I too found out about Ronan and you because of Taylor’s song. I went to the very beginning of the blog and fell in love with Ronan. I watched you on Katie today and there are no words to explain the magnitude of this little boy. I read somewhere that he had a heart of gold, the same color that brings awareness to childhood cancers. Not a coincidence I’m sure. I do have to admit that at one point during the show I got lost in thinking “damn Woody is hot”…there I said it, and there’s no shame in my game. Other bitches were thinking it too!I am the very proud daughter of a breast cancer survivor. I wear pink for my Mama, and will continue to do so. With that said, I’ll add that, were that not the case, I too would be fucking sick of the pink ribbon shit, and secretly sometimes am anyway. It is EVERYWHERE, crammed down your throat, and damn, how many pink ribbon bracelets and shit does one person need? BTW, the pink ribbon that sickens people is the color of Pepto Bismal, which is used for upset stomach and nausea. Again, not a coincidence, but funny as hell nonetheless.
I have been involved with our local Relay For Life for over ten years, and even served on the planning committee for four of those years. I am embarrassed to admit that I blindy assumed that the money raised for the American Cancer Society would be distributed equally among various cancers and used in research. Sadly, after reading this blog, I have been enlightened about the fact that this is not the case. I did some research (which for me just means I read some shit online ) and it basically looks like ACS spends more on advertising and party supplies than childhood cancer. Hmmm, good to know. I will now just donate my funds to Ronan’s foundation, and won’t have to force my lazy ass to walk all night to do so!
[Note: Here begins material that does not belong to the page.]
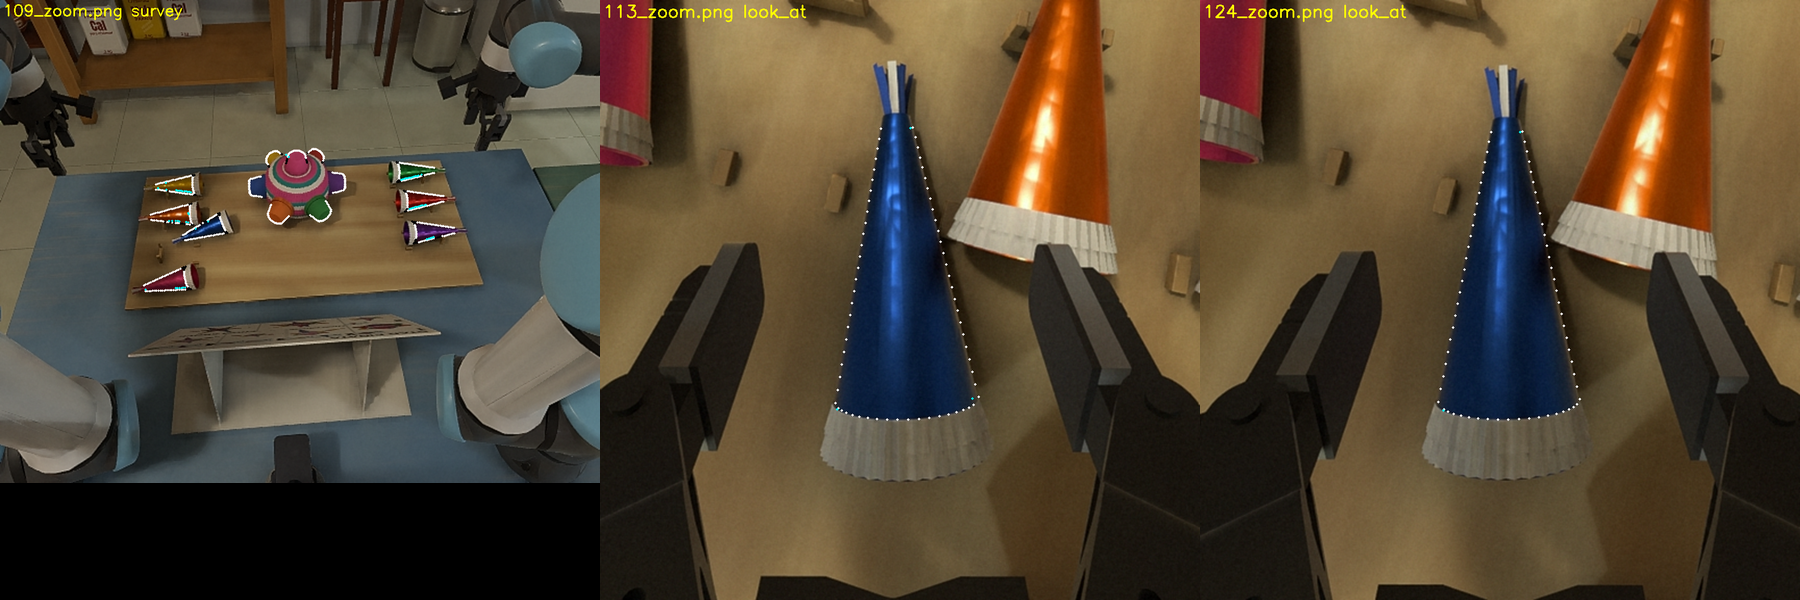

I have known of other cancer awareness colors, but never knew about Gold for Childood Cancers, and I am one of the guilty ones that never really gave it much thought. It is never discussed on commercials or in print, and the damn WWF has NEVER turned gold for childhood cancer, although children make up most of their audience AND those tacky ass championship belts that I secretly love are made of gold. I’m sure it’s some fake ass gold, but you see where I’m going!
I did not mean to turn this into a novel, and I don’t even know if you’ll see this Maya. Regardless, I wanted to let you know that, while I don’t always agree 100% with all your beliefs and everything you say, I respect you more than most anybody in my life, and I’m poplular and have a lot of people in my life, so that says a lot:) I have learned so much from you about so many things, and although I’m 43, I want to be just like you when I grow up. I now am more thankful for my boys that are considerably older than yours but are still my babies. I spend less time working on making sure I have the most perfect roses on the street, and more time just actually taking a nice whiff of the bastards! And if I feel like crying for whatever reason, I do it, even if sometimes it’s the ugly cry. And I have learned that it’s okay that the word FUCK has always been my most favorite word ever, because you have taught me that it is fucking versatile!
I will continue to wear pink for my Mama, but will now also wear GOLD for Ronan and his Mama as well. I will continue to follow your story and bring awareness to childhood cancer. I cannot wait to see you move mountains; you, my dear, will change the world!